Nella prima metà dell' Ottocento, durante il periodo di "protettorato" inglese sulla Sicilia dovuto alla fuga dei Borbone da Napoli si continuarono a costruire torri contro una possibile invasione da parte delle armate napoleoniche guidate da Gioacchino Murat. La tipologia cambiò totalmente a causa dei nuovi più elevati volumi di fuoco delle navi cannoniere. Furono costruite sul tipo della Torre Martello. Delle sette torri costruite in Sicilia secondo questa tipologia, solo due sono ancora esistenti.
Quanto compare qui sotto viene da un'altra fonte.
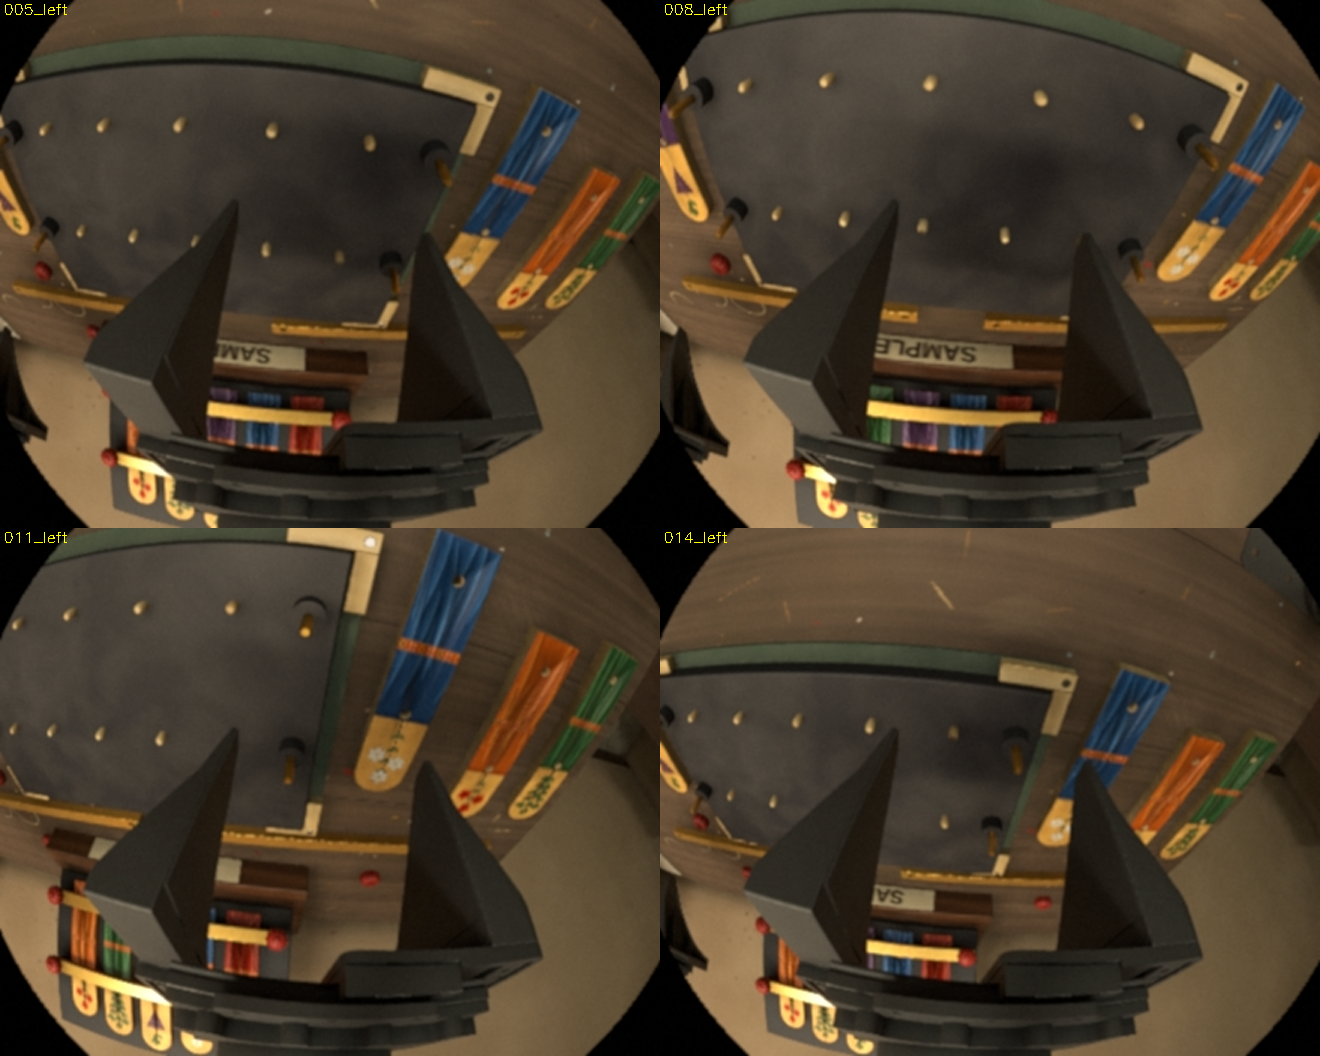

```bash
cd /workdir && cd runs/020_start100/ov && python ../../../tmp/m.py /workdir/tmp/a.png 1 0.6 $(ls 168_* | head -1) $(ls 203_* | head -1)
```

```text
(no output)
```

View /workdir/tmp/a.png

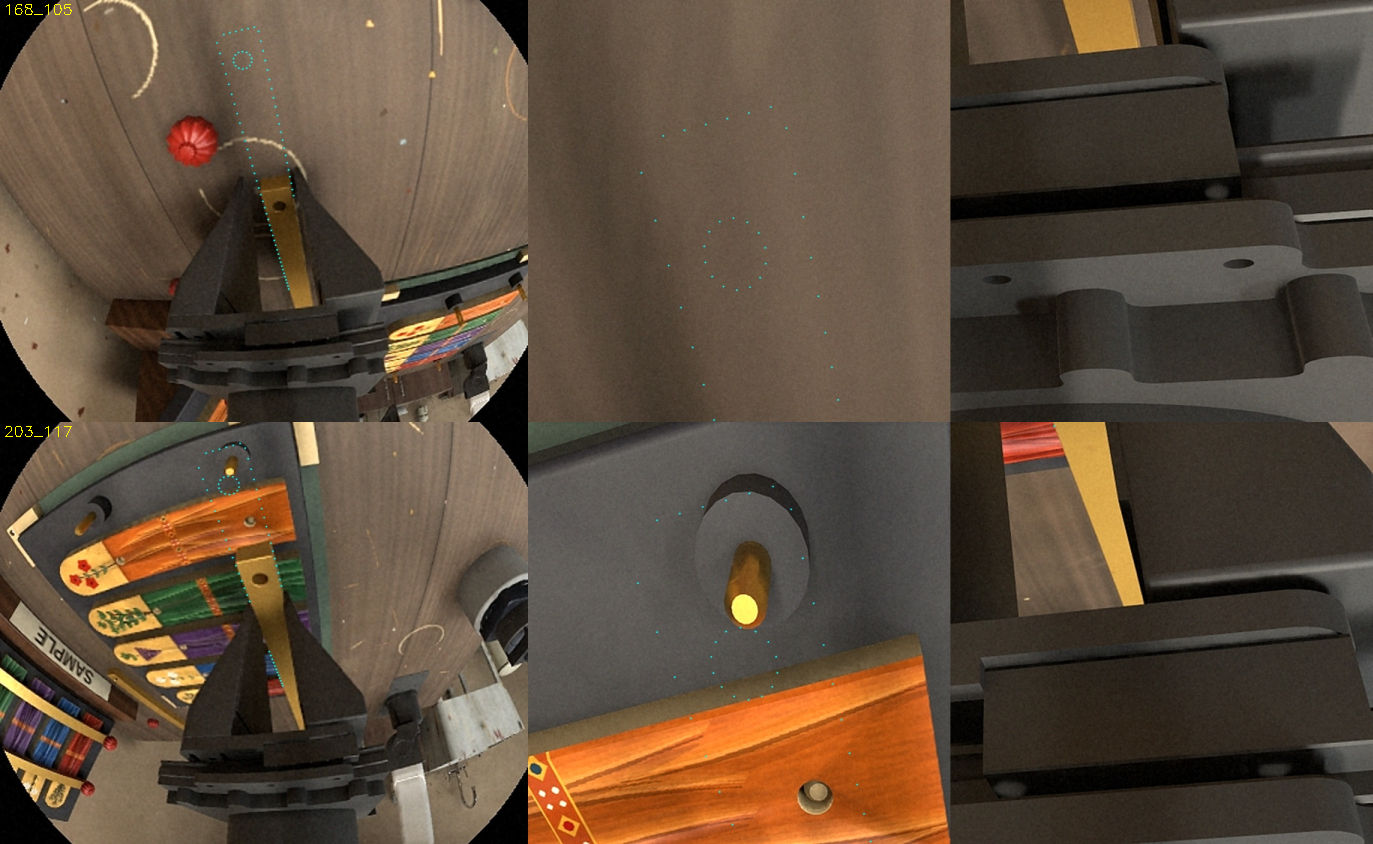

Dopo le Guerre barbaresche gli USA cominciarono ad affermarsi come potenza mondiale, e dopo la Guerra anglo-americana del 1812 contro la Gran Bretagna, avevano concluso un trattato che prevedeva il pagamento di tributi agli stati del Nord Africa in cambio dell'immunità dai pirati e dai corsari barbareschi, pratica che fu poi abbandonata dopo la Seconda Guerra Barbaresca. Dopo la conquista di Algeri da parte della Francia nel 1830 la minaccia dei corsari o di invasioni via mare venne a cadere e non vennero costruite più altre torri per tale scopo.